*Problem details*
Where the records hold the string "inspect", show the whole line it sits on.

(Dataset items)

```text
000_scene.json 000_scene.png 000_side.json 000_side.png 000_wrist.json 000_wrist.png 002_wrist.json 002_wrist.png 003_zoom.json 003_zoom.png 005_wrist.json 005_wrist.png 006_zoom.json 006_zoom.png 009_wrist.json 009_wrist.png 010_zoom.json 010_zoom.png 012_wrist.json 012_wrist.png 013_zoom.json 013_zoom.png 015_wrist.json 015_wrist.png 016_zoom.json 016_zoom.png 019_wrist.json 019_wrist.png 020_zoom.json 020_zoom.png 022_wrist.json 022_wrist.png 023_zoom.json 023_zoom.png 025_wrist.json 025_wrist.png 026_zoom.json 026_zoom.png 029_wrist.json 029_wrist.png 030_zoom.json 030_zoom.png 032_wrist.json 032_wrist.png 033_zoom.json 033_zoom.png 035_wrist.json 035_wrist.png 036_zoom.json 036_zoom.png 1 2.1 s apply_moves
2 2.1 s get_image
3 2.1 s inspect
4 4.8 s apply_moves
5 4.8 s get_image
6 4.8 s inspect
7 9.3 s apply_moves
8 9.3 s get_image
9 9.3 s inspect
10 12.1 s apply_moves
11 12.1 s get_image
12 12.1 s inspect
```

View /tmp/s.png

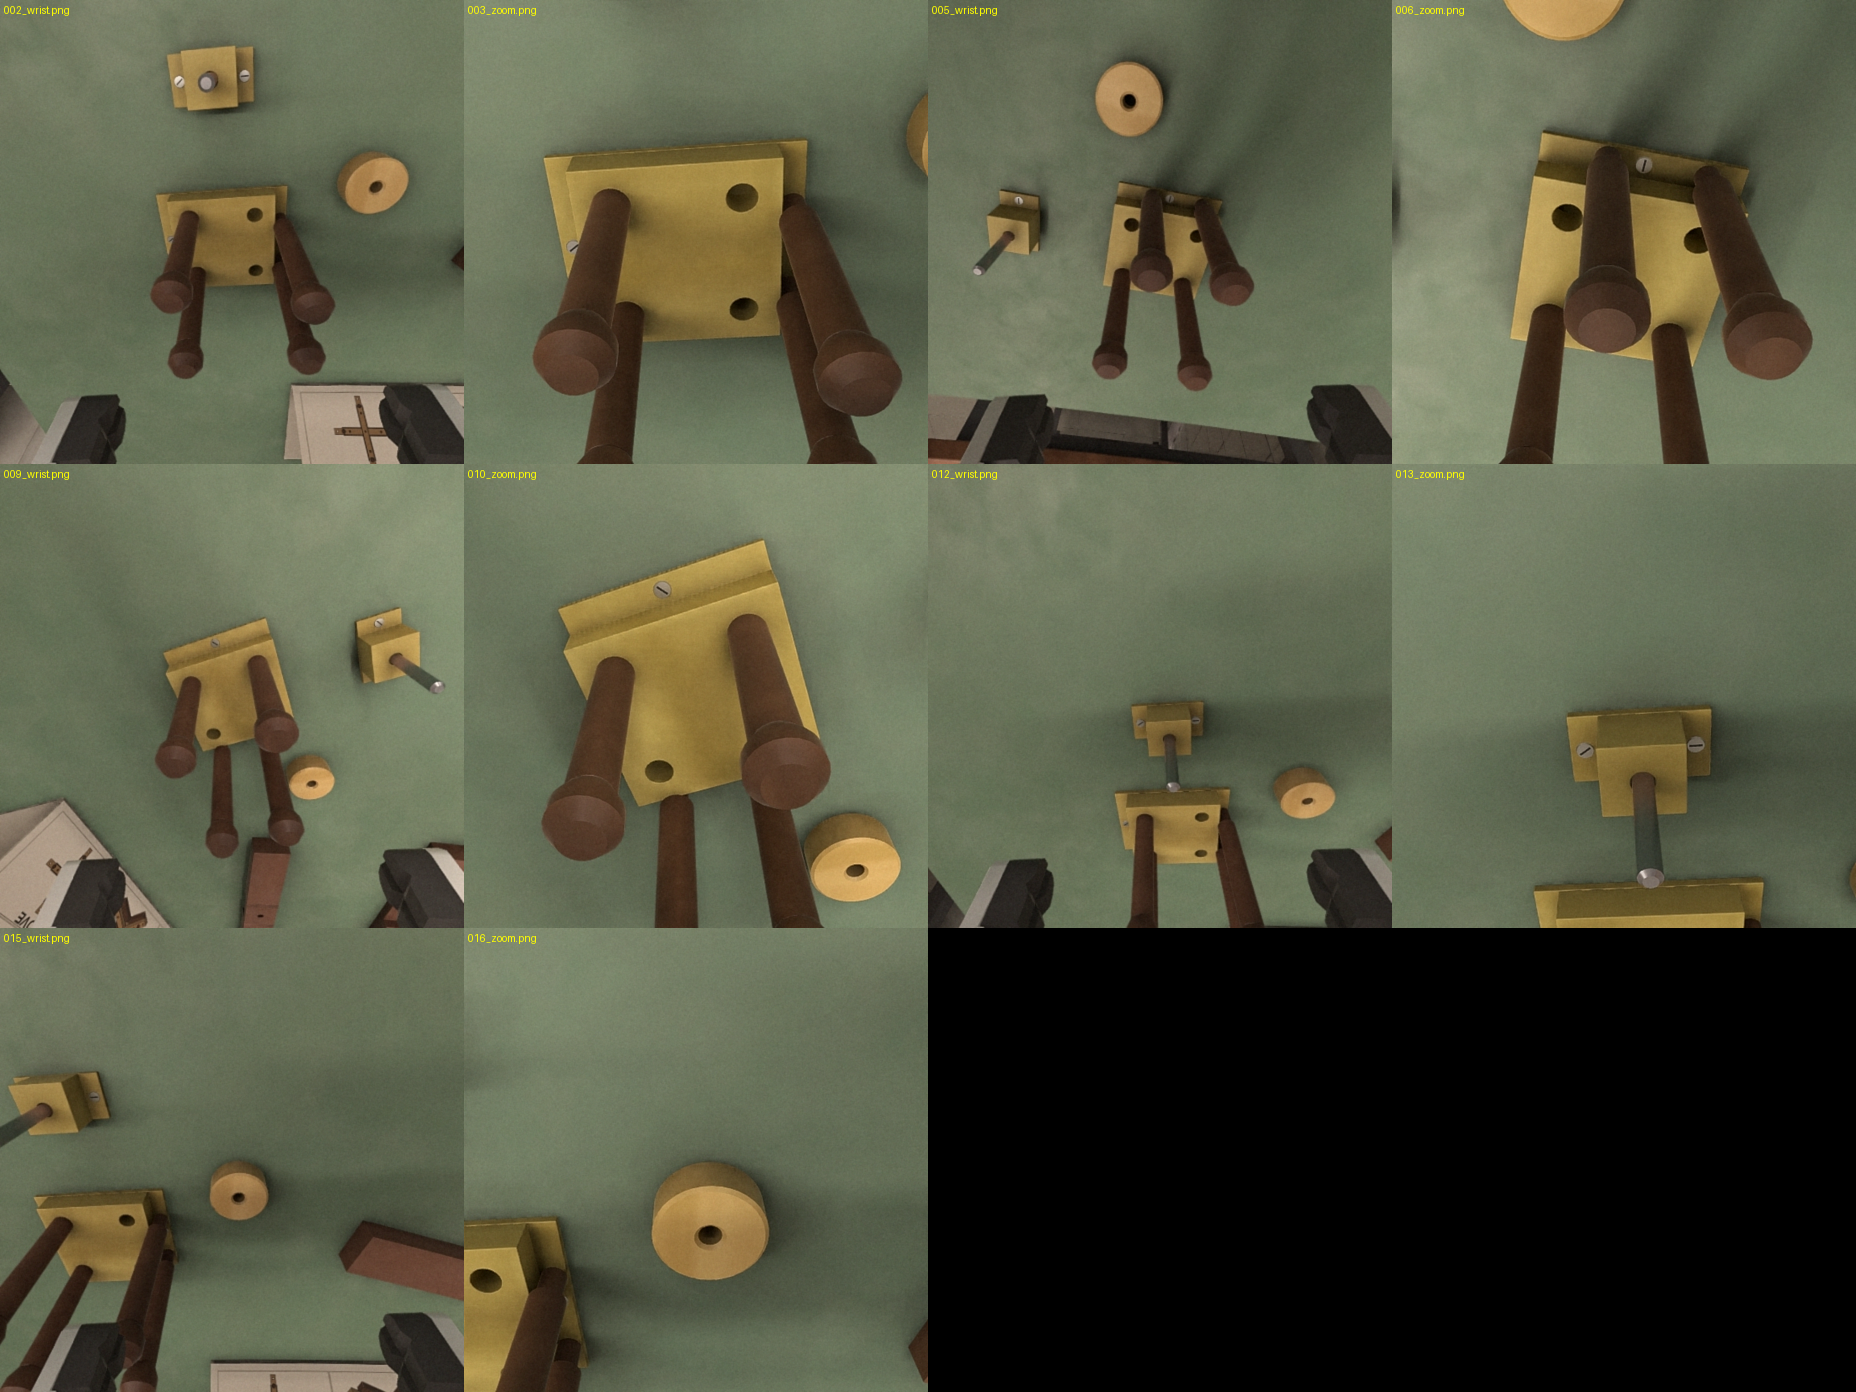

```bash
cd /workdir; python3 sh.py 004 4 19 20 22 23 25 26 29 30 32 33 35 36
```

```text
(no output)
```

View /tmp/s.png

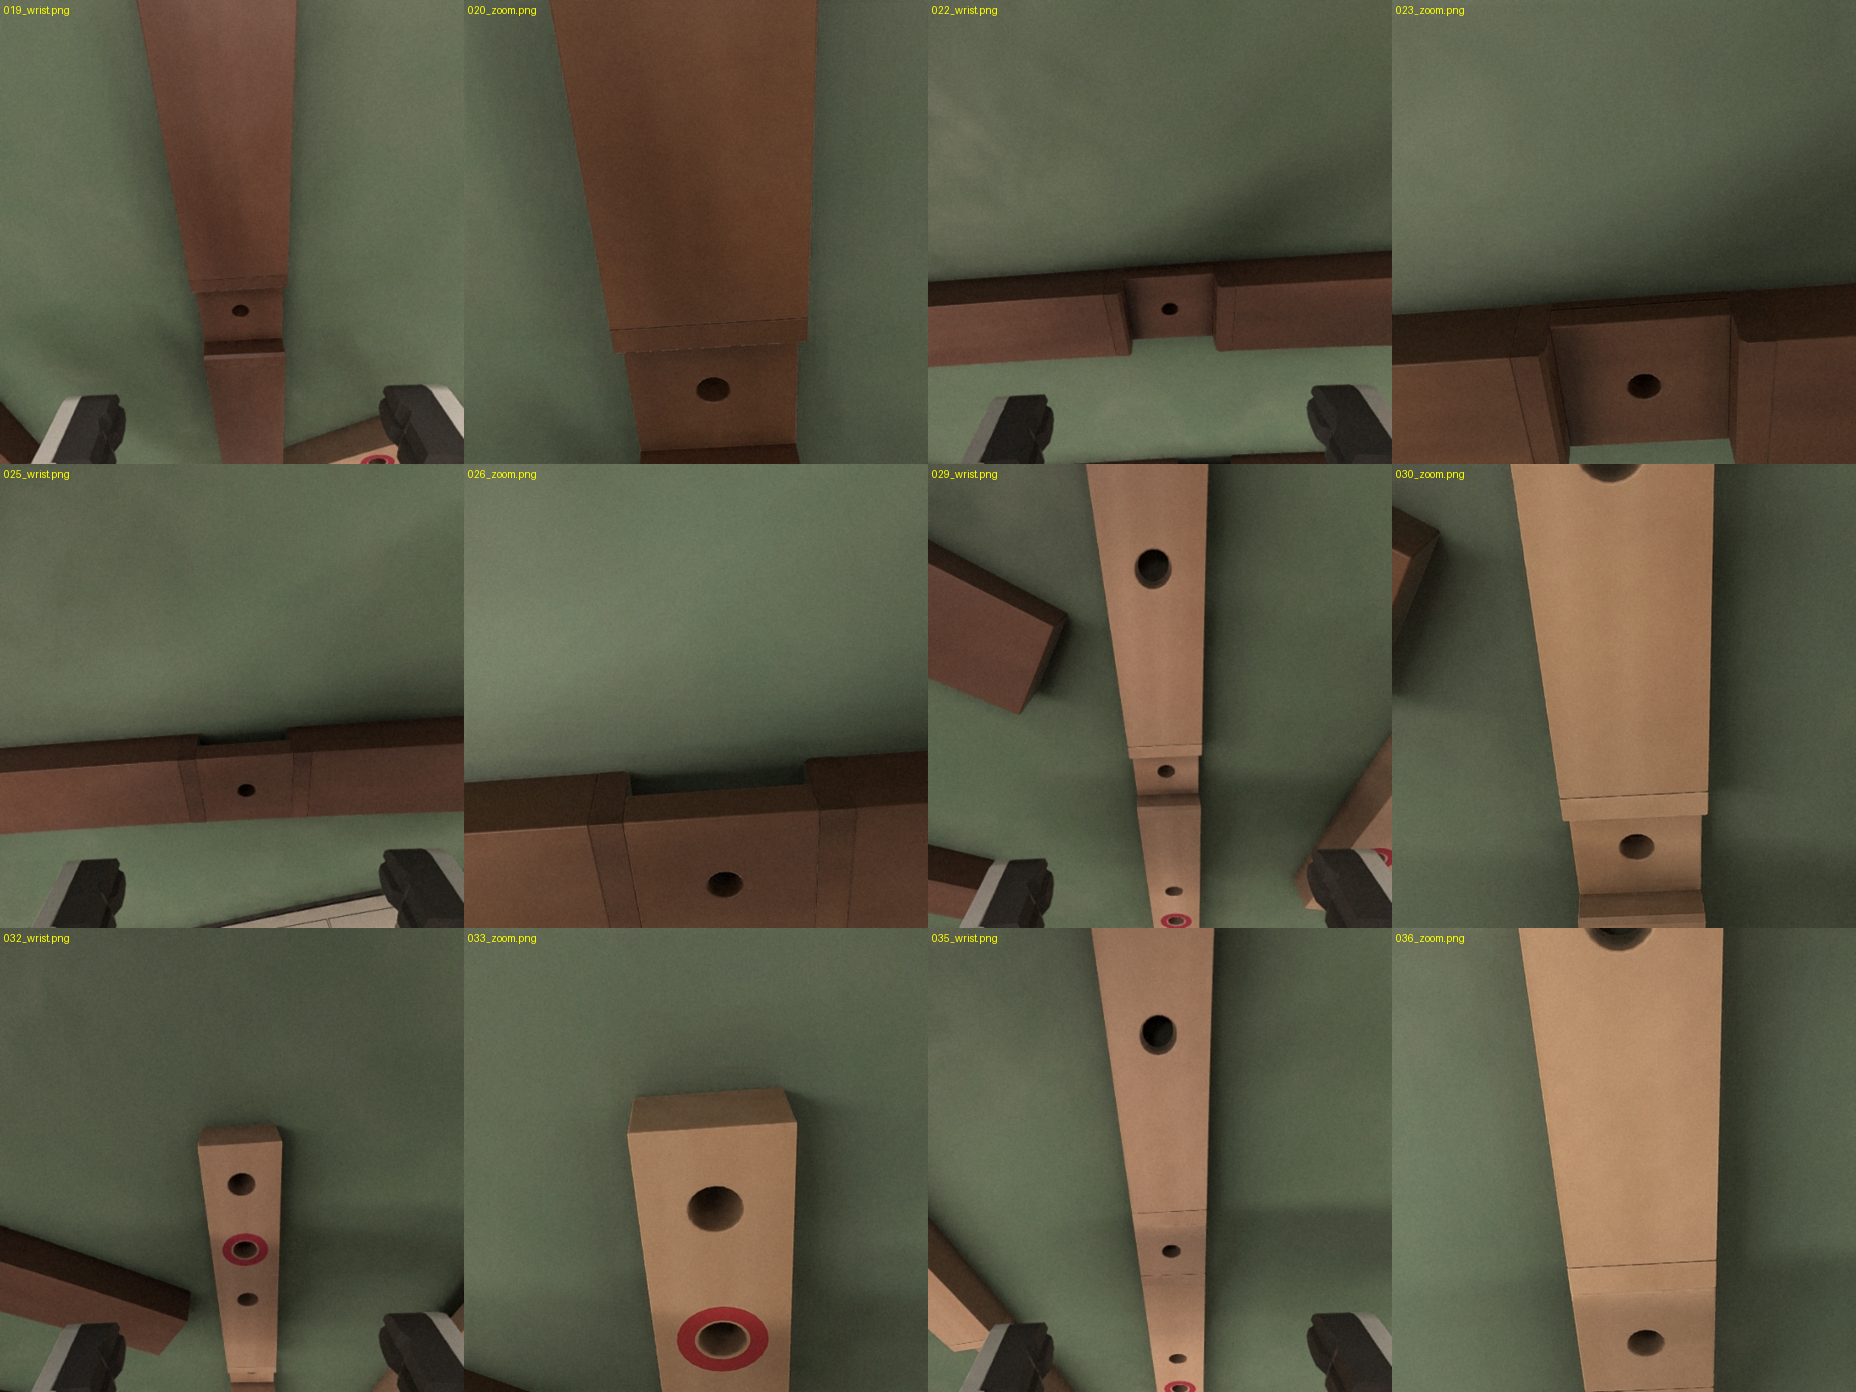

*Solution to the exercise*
3 2.1 s inspect
6 4.8 s inspect
9 9.3 s inspect
12 12.1 s inspect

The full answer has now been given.